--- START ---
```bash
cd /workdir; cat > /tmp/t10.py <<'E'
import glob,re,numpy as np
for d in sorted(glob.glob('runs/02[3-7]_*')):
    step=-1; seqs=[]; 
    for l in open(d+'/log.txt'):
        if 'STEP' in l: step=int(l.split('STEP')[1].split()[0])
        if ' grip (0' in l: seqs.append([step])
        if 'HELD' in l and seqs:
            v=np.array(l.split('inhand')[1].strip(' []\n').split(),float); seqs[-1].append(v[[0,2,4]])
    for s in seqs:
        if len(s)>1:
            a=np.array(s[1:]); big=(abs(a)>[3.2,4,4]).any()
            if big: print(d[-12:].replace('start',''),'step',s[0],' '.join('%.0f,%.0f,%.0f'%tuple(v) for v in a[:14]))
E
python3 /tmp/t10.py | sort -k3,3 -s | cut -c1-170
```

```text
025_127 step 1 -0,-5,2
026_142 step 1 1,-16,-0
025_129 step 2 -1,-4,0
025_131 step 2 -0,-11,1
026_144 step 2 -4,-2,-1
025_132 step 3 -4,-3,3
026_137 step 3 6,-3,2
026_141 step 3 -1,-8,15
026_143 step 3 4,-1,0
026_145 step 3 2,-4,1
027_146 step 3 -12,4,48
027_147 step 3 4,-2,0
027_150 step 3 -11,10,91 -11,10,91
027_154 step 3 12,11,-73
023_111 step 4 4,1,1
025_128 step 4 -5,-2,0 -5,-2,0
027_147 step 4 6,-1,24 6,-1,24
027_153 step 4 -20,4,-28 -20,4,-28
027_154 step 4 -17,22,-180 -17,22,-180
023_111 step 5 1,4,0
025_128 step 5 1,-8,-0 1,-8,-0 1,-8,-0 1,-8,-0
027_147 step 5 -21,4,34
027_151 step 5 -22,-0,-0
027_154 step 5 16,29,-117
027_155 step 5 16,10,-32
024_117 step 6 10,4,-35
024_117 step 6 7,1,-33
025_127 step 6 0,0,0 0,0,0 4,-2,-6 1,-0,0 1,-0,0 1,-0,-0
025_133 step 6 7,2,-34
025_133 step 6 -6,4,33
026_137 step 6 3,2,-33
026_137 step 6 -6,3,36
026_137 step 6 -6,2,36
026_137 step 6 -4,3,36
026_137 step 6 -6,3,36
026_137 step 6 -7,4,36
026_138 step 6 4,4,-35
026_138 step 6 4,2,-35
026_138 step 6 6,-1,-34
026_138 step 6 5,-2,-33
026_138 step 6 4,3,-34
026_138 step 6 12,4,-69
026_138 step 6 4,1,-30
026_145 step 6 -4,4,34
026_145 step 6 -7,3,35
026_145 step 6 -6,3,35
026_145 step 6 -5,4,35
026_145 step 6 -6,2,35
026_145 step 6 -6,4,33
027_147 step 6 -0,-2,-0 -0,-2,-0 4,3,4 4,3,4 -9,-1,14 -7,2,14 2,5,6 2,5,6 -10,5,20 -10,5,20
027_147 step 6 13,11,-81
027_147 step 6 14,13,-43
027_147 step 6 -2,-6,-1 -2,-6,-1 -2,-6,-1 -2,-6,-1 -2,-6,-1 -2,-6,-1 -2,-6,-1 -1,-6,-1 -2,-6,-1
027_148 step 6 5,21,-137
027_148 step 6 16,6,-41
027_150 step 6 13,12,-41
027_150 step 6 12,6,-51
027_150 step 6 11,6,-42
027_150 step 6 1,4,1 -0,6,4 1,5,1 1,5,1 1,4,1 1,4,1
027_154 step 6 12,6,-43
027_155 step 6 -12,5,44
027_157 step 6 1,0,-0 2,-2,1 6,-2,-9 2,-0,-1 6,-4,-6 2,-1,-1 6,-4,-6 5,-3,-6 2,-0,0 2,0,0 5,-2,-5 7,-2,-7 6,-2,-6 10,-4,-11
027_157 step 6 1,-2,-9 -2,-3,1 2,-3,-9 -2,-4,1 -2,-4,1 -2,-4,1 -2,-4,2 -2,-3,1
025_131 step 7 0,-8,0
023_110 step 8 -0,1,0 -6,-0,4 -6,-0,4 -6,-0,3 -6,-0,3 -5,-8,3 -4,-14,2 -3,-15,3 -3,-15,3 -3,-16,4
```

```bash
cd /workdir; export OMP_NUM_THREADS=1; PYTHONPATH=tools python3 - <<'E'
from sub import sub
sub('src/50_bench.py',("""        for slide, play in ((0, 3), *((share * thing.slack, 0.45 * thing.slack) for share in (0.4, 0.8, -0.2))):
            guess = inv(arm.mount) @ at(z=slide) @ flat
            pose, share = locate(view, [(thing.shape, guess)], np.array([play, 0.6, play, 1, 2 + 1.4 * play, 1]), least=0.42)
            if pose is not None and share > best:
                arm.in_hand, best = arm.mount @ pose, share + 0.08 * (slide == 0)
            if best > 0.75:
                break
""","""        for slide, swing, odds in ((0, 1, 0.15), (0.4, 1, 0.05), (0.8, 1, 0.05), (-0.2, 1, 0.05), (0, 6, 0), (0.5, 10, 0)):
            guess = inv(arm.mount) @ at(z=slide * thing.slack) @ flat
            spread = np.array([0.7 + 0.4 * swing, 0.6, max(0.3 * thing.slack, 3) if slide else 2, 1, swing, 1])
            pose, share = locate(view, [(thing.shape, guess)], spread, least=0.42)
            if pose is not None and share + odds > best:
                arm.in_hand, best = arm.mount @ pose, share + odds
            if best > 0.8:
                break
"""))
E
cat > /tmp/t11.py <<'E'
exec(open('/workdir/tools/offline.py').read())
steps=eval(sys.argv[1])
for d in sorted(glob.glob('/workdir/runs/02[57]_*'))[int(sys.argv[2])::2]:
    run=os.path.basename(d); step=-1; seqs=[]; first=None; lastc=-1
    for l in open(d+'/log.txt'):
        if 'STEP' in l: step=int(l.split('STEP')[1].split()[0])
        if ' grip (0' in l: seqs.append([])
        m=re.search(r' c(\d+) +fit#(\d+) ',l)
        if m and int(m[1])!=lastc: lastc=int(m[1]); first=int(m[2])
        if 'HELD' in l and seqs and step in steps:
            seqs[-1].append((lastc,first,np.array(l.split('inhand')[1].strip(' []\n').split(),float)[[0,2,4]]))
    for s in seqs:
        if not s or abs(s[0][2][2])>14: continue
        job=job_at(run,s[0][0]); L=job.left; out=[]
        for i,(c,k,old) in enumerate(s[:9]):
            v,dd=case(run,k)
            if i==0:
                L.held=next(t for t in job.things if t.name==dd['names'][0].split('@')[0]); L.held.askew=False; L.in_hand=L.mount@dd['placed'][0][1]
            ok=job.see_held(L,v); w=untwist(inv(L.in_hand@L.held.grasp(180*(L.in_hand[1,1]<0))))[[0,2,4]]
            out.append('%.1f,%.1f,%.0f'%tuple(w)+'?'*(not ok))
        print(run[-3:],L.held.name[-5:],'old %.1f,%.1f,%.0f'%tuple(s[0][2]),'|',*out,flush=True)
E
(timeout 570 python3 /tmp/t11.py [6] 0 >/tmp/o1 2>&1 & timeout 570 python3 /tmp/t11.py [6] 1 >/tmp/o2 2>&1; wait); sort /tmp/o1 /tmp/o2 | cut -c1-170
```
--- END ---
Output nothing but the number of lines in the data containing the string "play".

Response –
2